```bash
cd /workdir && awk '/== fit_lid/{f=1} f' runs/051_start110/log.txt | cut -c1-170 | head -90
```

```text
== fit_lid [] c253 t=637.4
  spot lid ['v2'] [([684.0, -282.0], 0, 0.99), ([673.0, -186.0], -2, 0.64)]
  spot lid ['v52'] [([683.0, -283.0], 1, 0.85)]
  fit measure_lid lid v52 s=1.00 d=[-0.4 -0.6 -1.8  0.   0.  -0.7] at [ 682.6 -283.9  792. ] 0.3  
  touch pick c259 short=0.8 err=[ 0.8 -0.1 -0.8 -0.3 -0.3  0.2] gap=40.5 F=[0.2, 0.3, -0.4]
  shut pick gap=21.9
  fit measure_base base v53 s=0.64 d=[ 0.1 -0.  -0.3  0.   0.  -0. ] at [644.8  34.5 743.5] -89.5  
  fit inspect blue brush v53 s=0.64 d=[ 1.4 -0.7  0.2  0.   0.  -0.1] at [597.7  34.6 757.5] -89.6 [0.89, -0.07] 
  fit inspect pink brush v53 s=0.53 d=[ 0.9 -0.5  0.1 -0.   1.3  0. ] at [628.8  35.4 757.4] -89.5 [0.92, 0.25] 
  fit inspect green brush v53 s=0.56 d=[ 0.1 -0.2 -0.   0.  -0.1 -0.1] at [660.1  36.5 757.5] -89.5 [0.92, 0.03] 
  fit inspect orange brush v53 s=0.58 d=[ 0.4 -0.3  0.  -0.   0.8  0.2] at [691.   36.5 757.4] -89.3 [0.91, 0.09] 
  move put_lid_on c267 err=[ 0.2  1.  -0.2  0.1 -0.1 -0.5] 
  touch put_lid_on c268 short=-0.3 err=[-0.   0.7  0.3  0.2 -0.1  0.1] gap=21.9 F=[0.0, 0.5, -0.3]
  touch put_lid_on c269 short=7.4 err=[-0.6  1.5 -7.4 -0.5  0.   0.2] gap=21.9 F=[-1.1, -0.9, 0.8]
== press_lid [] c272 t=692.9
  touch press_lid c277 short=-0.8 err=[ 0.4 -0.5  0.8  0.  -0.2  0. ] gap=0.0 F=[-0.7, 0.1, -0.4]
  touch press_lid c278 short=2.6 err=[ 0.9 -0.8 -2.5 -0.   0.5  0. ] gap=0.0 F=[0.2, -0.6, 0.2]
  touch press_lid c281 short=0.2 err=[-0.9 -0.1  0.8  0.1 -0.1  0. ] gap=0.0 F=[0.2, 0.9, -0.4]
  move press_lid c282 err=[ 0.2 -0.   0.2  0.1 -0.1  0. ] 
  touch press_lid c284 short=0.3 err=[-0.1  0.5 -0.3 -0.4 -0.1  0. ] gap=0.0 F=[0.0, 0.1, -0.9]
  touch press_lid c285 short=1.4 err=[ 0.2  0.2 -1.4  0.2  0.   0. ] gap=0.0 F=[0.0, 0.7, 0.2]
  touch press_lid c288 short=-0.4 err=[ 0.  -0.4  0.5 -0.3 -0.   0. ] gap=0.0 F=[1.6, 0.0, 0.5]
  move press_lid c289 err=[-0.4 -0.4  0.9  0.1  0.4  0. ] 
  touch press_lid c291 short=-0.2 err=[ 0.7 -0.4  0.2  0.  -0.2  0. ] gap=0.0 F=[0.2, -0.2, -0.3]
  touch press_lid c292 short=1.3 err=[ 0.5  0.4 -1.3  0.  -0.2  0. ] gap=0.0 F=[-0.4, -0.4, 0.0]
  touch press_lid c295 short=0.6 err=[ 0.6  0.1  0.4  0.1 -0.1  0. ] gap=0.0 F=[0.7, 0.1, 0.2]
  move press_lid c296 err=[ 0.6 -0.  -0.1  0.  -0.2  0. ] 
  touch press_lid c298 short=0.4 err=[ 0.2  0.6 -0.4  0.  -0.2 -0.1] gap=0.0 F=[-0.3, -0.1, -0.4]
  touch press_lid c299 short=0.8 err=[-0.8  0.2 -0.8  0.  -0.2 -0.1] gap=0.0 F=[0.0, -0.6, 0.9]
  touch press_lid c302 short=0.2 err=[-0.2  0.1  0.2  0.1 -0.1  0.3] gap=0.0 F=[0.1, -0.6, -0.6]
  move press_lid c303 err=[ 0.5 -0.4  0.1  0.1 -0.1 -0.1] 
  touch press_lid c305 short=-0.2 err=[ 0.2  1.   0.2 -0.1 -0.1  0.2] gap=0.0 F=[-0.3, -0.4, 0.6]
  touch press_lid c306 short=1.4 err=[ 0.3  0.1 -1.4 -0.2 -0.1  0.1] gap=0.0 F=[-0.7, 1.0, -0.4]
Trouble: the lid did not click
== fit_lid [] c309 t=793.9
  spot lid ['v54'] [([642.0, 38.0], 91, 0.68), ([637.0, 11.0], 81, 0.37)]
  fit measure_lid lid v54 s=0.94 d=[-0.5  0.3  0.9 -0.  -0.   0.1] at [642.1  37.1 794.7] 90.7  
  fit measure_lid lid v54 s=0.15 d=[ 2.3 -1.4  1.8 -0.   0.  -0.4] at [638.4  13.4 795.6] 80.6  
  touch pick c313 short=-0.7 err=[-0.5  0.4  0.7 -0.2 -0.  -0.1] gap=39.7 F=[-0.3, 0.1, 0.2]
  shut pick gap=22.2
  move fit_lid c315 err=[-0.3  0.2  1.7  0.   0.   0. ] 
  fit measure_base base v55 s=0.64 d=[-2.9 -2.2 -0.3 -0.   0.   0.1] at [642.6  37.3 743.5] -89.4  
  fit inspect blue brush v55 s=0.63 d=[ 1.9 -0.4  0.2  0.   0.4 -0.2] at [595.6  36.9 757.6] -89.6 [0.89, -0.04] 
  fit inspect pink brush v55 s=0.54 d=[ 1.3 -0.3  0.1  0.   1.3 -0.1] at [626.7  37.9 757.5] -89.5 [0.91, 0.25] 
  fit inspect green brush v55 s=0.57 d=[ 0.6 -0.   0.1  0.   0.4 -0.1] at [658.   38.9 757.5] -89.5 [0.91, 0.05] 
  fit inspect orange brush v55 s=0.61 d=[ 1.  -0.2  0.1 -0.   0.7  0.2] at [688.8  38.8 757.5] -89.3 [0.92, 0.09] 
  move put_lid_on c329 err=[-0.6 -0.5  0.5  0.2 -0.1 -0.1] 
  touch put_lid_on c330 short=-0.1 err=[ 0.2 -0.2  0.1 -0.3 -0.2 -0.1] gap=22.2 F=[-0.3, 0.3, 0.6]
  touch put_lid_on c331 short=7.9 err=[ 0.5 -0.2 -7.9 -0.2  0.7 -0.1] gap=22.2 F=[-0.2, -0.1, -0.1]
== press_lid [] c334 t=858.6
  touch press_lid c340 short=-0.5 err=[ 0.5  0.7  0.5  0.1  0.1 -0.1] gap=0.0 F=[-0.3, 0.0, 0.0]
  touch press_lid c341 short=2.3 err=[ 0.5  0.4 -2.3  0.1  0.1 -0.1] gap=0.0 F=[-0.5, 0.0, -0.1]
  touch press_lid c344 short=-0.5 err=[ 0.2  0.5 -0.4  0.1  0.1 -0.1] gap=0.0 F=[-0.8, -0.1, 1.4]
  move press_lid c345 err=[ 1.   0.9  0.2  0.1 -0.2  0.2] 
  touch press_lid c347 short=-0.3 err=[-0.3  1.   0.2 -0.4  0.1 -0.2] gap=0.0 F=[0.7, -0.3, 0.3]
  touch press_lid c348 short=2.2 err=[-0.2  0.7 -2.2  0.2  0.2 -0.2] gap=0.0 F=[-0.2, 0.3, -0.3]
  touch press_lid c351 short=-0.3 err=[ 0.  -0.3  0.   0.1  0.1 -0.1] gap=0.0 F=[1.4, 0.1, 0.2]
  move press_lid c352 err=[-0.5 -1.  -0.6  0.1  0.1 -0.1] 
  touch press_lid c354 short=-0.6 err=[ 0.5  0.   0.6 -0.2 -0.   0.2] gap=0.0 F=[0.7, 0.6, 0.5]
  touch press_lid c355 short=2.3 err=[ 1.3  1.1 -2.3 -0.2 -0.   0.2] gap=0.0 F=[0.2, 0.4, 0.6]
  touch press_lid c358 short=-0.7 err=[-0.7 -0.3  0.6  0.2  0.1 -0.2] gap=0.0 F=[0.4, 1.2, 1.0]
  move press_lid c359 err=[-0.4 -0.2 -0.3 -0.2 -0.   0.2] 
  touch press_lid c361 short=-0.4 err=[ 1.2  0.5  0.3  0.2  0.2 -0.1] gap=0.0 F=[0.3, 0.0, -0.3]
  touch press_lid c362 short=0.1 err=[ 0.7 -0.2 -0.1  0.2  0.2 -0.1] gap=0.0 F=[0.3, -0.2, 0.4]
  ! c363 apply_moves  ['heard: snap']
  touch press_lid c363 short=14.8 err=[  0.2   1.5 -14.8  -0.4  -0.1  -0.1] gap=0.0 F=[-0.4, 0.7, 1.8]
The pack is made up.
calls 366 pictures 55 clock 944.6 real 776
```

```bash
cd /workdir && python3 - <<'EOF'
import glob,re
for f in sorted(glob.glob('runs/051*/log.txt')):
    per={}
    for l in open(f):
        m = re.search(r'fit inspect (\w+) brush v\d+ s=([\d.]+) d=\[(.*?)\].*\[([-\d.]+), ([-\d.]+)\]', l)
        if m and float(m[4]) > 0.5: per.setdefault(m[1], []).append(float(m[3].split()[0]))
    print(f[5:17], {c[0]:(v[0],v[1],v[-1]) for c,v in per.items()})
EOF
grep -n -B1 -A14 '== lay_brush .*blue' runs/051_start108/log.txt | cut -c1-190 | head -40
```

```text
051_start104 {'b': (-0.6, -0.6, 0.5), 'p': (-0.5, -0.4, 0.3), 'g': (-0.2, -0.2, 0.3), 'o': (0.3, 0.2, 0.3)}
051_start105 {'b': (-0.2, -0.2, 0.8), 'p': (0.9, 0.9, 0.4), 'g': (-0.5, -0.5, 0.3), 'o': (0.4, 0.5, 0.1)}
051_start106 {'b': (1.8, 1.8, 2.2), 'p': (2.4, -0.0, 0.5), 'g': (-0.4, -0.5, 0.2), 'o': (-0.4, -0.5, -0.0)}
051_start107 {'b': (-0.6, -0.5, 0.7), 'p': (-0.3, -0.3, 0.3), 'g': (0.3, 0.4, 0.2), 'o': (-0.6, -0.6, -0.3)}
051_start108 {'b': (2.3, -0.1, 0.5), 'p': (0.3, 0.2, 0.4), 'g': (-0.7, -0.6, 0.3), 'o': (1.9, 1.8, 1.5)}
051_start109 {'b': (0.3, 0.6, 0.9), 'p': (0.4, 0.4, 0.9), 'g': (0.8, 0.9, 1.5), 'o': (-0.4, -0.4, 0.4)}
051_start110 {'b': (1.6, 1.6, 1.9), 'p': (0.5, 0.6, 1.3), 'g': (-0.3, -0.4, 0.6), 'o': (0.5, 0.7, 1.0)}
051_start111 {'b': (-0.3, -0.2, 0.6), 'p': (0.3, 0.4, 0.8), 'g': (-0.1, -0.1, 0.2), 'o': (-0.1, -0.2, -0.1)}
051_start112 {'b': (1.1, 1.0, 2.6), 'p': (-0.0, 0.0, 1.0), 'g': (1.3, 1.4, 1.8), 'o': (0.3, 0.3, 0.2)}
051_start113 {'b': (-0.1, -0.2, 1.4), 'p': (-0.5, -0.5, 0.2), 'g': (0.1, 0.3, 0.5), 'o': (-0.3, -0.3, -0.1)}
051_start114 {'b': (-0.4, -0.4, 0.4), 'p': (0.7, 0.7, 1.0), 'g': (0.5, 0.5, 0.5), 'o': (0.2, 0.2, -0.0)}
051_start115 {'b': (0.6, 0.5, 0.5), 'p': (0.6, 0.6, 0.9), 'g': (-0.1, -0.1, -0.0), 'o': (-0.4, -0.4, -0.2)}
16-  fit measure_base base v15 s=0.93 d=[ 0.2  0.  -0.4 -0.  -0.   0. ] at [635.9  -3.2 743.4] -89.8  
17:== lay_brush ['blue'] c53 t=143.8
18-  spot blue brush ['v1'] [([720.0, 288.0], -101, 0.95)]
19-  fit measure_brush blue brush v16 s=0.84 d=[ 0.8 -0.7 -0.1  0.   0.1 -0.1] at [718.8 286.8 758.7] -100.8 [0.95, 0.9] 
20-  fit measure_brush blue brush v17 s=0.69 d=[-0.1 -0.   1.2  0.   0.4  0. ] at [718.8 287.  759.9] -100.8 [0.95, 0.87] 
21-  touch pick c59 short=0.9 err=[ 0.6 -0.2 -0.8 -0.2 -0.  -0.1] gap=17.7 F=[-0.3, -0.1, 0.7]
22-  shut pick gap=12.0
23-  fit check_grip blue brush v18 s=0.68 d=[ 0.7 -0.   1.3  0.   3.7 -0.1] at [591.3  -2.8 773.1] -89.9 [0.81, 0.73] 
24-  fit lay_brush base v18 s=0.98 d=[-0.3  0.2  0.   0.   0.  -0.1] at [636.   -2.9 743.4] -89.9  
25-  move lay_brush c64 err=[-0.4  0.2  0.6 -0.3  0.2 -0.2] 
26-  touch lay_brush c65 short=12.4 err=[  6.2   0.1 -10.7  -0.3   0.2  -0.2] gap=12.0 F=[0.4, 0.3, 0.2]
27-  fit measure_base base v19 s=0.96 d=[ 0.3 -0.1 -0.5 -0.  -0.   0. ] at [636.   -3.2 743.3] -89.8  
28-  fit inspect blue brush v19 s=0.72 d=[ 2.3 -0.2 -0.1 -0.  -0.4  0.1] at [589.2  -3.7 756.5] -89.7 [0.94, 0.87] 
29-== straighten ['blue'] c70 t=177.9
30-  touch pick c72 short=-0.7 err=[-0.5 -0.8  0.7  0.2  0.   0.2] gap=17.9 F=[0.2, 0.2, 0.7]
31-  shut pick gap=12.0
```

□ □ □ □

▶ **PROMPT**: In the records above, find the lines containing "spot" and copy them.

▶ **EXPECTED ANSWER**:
  spot lid ['v2'] [([684.0, -282.0], 0, 0.99), ([673.0, -186.0], -2, 0.64)]
  spot lid ['v52'] [([683.0, -283.0], 1, 0.85)]
  spot lid ['v54'] [([642.0, 38.0], 91, 0.68), ([637.0, 11.0], 81, 0.37)]
18-  spot blue brush ['v1'] [([720.0, 288.0], -101, 0.95)]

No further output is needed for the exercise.